Recall our Solow-Malthus model. The rate of growth of the labor force and population depends on luxury-adjusted income per worker $ y/\phi $ divided by subsistence $ y^{sub} $:
(1) $ \frac{dL/dt}{L} = \frac{d\ln(L)}{dt} = n = \beta \left( \frac{y}{\phi y^{sub}}-1 \right) $
Income per worker depends on the capital-output ratio $ \kappa $, the level of the useful ideas stock $ H $, and the amount of resource scarcity induced by the labor force $ L $:
(2) $ \ln(y) = \theta\ln(\kappa) + \ln(H) - \ln(L)/\gamma $
(3) $ \frac{d\kappa}{dt} = (1-\alpha)s - (1-\alpha)(h + (1 - 1/\gamma)n + ֿֿ\delta)\kappa $
(3') $ \frac{dH/dt}{H} = h $
With the parameters $ \alpha $ and $\theta $—the capital share of income and the capital-intensity elasticity of income—related by:
(4) $ \theta = \frac{\alpha}{1-\alpha}$ and $ \alpha = \frac{\theta}{1+\theta} $
Substitute:
(5) $ \frac{1}{L}\frac{dL}{dt} = \frac{d\ln(L)}{dt} = n = \beta \left( \frac{\kappa^\theta H L^{-1/\gamma}}{\phi y^{sub}}-1 \right) $
(6) $ \frac{d\kappa}{dt} = -(1-\alpha)(h + (1-1/\gamma)n +\delta)\kappa + (1-\alpha)s $
Define ideas-adjusted-for-population $ I $:
(7) $ I = H L^{-1/\gamma} $
(8) $ i = h - n/\gamma $
(9) $ \frac{d\kappa}{dt} = -(1-\alpha)(\gamma h - (\gamma-1)i +\delta)\kappa + (1-\alpha)s $
(10) $ \frac{d\kappa}{dt} = (1-\alpha)s -(1-\alpha)(\gamma h +\delta)\kappa + (1-\alpha) (\gamma-1)i\kappa $
(11) $ \frac{1}{I}\frac{dI}{dt} = i = h - n/\gamma = h - \frac{\beta}{\gamma} \left( \frac{\kappa^\theta I}{\phi y^{sub}}-1 \right) $
Then we have two state variables—capital-intensity $ \kappa $, the capital-output ratio, and ideas-adjusted-for-population $ I $. We have two dynamic equations: The rate of change of ideas-adjusted-for-population $ I $ is a function of the capital-output ratio and itself.

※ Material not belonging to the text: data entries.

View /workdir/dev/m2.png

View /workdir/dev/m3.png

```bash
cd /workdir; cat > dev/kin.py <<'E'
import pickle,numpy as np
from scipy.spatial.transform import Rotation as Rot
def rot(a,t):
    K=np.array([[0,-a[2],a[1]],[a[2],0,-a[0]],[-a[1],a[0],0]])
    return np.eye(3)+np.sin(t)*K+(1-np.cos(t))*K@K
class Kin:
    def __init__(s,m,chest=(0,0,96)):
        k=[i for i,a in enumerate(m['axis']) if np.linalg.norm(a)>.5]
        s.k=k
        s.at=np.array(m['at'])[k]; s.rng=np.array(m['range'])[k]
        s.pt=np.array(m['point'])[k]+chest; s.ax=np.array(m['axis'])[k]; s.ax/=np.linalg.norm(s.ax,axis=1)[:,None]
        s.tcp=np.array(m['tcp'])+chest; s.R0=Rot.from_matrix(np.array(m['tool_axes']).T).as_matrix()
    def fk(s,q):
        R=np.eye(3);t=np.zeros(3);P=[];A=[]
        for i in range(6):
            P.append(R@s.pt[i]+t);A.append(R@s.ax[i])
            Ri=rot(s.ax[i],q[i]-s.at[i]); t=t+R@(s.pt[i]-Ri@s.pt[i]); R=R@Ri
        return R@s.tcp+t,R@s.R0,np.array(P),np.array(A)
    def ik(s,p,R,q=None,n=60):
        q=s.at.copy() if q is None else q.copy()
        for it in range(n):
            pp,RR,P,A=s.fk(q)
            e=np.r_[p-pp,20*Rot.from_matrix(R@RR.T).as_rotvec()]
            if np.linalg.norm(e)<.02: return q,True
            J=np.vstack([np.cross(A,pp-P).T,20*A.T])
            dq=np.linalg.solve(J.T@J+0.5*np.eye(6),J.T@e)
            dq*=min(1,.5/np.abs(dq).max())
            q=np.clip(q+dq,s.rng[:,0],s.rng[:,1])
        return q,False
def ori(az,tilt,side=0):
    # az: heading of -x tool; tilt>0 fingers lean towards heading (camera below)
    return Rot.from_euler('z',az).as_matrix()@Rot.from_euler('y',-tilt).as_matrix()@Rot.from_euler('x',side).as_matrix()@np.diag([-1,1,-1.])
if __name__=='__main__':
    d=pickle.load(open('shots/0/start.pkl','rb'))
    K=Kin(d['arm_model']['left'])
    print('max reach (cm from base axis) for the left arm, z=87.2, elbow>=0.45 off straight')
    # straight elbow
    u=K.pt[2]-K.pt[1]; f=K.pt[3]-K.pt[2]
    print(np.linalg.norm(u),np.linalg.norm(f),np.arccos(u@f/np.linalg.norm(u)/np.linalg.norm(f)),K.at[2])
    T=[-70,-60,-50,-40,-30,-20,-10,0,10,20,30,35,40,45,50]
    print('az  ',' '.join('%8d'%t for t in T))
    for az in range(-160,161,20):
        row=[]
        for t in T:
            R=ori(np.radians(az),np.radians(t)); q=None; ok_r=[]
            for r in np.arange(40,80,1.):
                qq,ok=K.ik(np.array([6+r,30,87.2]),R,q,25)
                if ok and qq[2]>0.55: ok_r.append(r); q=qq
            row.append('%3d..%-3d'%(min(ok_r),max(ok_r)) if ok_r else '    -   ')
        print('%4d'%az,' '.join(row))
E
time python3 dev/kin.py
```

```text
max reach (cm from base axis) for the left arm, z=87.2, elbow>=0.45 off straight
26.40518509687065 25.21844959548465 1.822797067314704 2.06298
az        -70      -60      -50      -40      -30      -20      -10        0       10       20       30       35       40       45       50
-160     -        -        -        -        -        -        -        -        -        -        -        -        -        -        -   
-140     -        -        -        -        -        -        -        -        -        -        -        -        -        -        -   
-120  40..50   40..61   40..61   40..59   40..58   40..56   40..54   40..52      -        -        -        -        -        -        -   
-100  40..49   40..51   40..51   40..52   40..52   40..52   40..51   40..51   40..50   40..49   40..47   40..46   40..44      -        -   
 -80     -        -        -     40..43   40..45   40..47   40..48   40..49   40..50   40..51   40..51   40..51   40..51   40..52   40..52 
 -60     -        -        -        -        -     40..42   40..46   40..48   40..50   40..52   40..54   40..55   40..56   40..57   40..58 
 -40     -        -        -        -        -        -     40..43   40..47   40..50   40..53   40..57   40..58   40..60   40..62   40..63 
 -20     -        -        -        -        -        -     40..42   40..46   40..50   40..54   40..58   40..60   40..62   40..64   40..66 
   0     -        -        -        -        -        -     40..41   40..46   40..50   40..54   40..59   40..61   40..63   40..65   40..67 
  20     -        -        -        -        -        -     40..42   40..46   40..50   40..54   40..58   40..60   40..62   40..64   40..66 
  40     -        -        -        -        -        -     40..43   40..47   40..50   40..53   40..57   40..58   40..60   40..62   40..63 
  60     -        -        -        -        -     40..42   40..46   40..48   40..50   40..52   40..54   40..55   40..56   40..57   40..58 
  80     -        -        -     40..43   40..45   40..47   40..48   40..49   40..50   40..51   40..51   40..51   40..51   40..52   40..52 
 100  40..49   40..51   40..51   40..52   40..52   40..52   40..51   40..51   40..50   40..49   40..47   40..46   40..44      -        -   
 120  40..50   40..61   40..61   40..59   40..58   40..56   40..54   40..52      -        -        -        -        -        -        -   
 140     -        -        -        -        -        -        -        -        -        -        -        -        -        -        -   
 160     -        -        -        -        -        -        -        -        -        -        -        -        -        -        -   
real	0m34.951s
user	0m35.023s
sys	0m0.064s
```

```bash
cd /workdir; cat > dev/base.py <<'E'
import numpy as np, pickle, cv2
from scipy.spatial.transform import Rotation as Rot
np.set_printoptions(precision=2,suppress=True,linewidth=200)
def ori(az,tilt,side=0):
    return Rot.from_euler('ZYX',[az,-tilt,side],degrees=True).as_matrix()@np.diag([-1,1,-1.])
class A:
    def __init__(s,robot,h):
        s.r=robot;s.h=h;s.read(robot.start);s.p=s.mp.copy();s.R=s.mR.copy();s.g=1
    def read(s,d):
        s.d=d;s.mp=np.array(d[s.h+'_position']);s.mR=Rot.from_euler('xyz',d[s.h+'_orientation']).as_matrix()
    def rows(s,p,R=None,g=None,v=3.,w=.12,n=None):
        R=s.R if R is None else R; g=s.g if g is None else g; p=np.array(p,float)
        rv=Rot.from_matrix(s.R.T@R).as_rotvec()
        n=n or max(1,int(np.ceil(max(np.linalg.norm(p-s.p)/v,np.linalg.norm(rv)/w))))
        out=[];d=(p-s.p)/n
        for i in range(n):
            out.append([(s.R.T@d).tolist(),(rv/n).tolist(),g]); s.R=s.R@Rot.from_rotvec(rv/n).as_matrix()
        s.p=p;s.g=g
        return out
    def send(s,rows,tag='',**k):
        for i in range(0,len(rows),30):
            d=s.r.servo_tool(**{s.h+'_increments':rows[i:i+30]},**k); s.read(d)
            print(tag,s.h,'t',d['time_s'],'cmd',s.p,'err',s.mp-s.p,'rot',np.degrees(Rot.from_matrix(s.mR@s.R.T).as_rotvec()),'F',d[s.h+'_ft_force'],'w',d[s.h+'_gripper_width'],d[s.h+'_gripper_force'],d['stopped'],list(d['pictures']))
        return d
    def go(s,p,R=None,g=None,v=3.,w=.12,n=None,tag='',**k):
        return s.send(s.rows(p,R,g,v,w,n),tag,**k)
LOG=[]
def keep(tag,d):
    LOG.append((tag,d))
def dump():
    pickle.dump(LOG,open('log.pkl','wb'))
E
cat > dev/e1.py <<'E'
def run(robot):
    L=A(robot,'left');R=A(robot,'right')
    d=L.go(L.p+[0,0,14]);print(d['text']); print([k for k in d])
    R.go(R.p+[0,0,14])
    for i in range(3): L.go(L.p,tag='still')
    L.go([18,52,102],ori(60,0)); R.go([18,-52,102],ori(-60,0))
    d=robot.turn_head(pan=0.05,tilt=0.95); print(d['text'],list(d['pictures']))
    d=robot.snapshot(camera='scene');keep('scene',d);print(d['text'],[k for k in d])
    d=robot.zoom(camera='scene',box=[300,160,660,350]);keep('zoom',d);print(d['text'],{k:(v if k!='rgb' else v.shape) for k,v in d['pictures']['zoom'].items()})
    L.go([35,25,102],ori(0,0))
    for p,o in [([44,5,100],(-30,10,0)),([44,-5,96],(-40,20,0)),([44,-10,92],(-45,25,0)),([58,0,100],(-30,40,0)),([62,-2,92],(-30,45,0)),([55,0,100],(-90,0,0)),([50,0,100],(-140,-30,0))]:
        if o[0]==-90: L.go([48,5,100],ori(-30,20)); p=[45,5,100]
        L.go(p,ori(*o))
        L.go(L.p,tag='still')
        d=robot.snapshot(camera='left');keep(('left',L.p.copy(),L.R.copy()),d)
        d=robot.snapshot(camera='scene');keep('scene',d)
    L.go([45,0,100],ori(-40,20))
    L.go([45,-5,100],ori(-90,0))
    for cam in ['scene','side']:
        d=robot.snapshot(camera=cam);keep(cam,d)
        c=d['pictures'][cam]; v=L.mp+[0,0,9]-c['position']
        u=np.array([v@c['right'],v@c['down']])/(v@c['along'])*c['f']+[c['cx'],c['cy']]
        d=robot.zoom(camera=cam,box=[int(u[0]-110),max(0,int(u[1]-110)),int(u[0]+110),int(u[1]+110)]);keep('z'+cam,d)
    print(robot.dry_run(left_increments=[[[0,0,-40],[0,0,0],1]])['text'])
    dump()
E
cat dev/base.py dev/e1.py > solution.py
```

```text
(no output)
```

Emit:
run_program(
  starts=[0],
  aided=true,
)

And the rate of change of capital-intensity $ \kappa $ is a function of itself and of the rate of change of ideas-adjusted-for-population $ I $.
The steady state is then:
(12) $ I^{*mal} = \frac{H}{L^{1/\gamma}} = \phi y^{sub}\left(\frac{\delta}{s}\right)^{\theta}\left(1+ \frac{\gamma h}{\delta}\right)^{\theta}\left( 1 + \gamma h/\beta \right) $
(13) $ \kappa^{*mal} = \frac{s}{\gamma h + \delta} $
Define:
(14) $ I = (1 + \xi) I^{*mal} $
(15) $ \kappa = (1 + k) \kappa^{*mal} = (1 + k) (s/(\delta + \gamma h)) $
Then:
From (11):
(16) $ \frac{1}{1 + \xi}\frac{d\xi}{dt} = h - \frac{\beta}{\gamma} \left( \frac{(1+k)^\theta\left(\kappa^{*mal}\right)^\theta (1+\xi) I^{*mal}}{\phi y^{sub}}-1 \right) $
(17) $ \frac{1}{1+\xi}\frac{d\xi}{dt} = i = h - \frac{\beta}{\gamma} \left(( 1 + \gamma h/\beta )(1+k)^\theta (1+\xi) - 1 \right) $
(18) $ \frac{1}{1+\xi}\frac{d\xi}{dt} = i = h - \left(( h + \frac{\beta}{\gamma})(1+k)^\theta (1+\xi) - \frac{\beta}{\gamma} \right) $
Using the approximation:
$ 1 + \theta k = (1+k)^{\theta} $
(19) $ \frac{1}{1+\xi}\frac{d\xi}{dt} = h - h - \frac{\beta}{\gamma} - h \theta k - \frac{\theta \beta}{\gamma}k - h \xi - \frac{ \beta}{\gamma}\xi + \frac{\beta}{\gamma} $
(20) $ \frac{d\xi}{dt} = \left[ h - h - \frac{\beta}{\gamma} - h \theta k - \frac{\theta \beta}{\gamma}k - h \xi - \frac{ \beta}{\gamma}\xi + \frac{\beta}{\gamma} \right](1+\xi) $
(21) $ \frac{d\xi}{dt} = -(h \theta + \theta \beta / \gamma)k - (h + \beta/\gamma)\xi $
This is our linearized exponential-convergence equation for the deviation of ideas-adjusted-for-the-population $ \xi $.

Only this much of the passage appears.